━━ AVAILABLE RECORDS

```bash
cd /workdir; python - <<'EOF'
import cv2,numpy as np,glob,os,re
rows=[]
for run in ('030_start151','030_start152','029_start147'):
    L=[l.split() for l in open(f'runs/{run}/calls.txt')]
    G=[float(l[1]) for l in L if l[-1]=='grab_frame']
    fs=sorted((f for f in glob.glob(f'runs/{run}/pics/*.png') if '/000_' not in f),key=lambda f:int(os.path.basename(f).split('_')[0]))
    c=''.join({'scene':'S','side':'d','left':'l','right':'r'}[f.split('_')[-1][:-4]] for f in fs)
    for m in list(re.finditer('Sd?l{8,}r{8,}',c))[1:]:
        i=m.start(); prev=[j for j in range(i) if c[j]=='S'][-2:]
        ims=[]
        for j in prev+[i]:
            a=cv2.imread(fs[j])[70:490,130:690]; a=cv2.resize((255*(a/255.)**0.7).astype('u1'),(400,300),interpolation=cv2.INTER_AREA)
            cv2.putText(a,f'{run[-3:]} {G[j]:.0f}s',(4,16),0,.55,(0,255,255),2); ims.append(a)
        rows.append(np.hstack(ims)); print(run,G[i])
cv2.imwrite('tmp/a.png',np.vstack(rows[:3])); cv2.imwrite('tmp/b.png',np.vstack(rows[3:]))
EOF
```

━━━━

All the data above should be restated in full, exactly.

```bash
cd /workdir; python - <<'EOF'
import cv2,numpy as np,glob,os,re
rows=[]
for run in ('030_start151','030_start152','029_start147'):
    L=[l.split() for l in open(f'runs/{run}/calls.txt')]
    G=[float(l[1]) for l in L if l[-1]=='grab_frame']
    fs=sorted((f for f in glob.glob(f'runs/{run}/pics/*.png') if '/000_' not in f),key=lambda f:int(os.path.basename(f).split('_')[0]))
    c=''.join({'scene':'S','side':'d','left':'l','right':'r'}[f.split('_')[-1][:-4]] for f in fs)
    for m in list(re.finditer('Sd?l{8,}r{8,}',c))[1:]:
        i=m.start(); prev=[j for j in range(i) if c[j]=='S'][-2:]
        ims=[]
        for j in prev+[i]:
            a=cv2.imread(fs[j])[70:490,130:690]; a=cv2.resize((255*(a/255.)**0.7).astype('u1'),(400,300),interpolation=cv2.INTER_AREA)
            cv2.putText(a,f'{run[-3:]} {G[j]:.0f}s',(4,16),0,.55,(0,255,255),2); ims.append(a)
        rows.append(np.hstack(ims)); print(run,G[i])
cv2.imwrite('tmp/a.png',np.vstack(rows[:3])); cv2.imwrite('tmp/b.png',np.vstack(rows[3:]))
EOF
```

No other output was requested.